Die 2020er Jahre

von Ralf Kosse

In dieser Artikelserie wollen wir eine Zeitreise unternehmen, von den 50er Jahren bis ins Jetzt und darüber hinaus in die nahe Zukunft. Wie hat sich die Zivil- und Katastrophenschutzorganisation nach dem Zweiten Weltkrieg entwickelt? Was ist alles passiert und wie sieht es in der „blauen“ Hilfsorganisation jetzt aus?

Im letzten Teil des Rückblicks auf 70 Jahre Technisches Hilfswerk Gronau fehlen nur noch die 2020er Jahre, die düster anfingen: Die Corona-Pandemie erfasste die ganze Welt. Aus Vorsicht wurde fast alles heruntergefahren. Persönliche Kontakte aller Art waren tabu, Firmen verlagerten massiv ins Home-Office, Millionen Schüler sahen ihre Mitschüler und Lehrer wochenlang bestenfalls am Computerbildschirm.

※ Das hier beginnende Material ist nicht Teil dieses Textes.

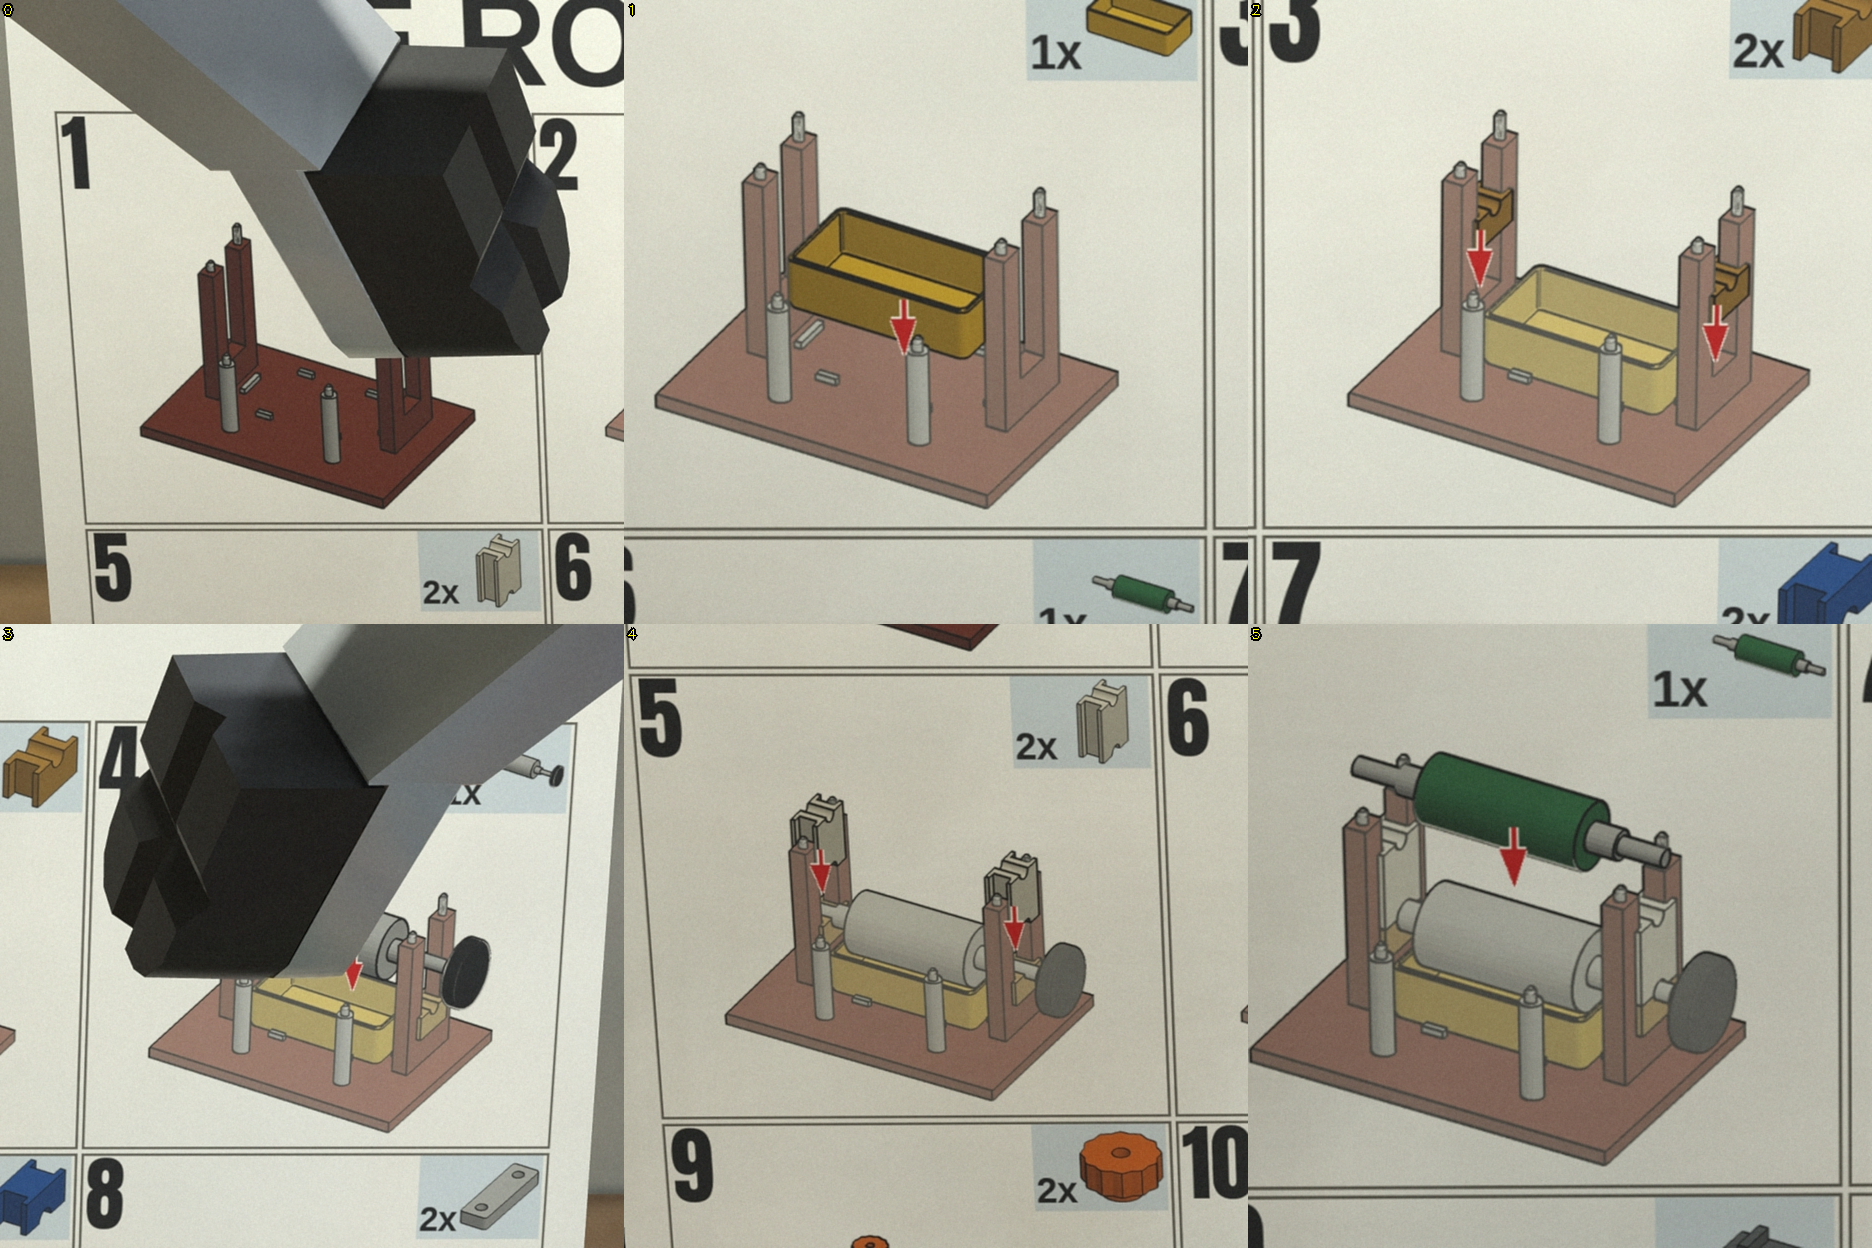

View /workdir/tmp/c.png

Beim THW Gronau war das nicht anders: Der reguläre Dienstbetrieb für Ausbildungen und Übungen wurde zunächst eingestellt. Lediglich Einsätze und notwendige Instandhaltungsmaßnahmen fanden statt. Nach dem ersten Schock fanden die Gronauer schnell einen Ausweg: als einer der ersten THW-Ortsverbände veranstalteten sie „Online-Dienstabende“. Nur zwei bis drei Helferinnen mit Mundschutz zeigten den Umgang mit Rettungsgerät in der Unterkunft, per Videokonferenz wurde das in die heimischen Wohnzimmer der restlichen Mitglieder übertragen.

Bis zu den Coronaimpfungen gab es eine strikte Trennung: Es wurden zwei Gruppen gebildet, welche einander nicht begegnen durften. Jede Woche wurde abgewechselt, die eine Gruppe übernahm Einsätze und Dienstabende, die andere blieb Zuhause. So wurde sichergestellt, dass sich nicht der gesamte Ortsverband bei einer gemeinsamen Aktion infizierte und nicht mehr einsatzbereit wäre. Hinzu kamen Schnelltests für alle Helferinnen und Helfern vor jedem Dienst und jedem Einsatz. Das Konzept bewährte sich, es gab keine größeren Ausfälle. Selbst der THW-Nikolaus, der einmal im Jahr die Kinder der Gronauer THW-Angehörigen besuchte, kam auf der Ladefläche eines THW-LKW nach Hause und blieb auf Abstand.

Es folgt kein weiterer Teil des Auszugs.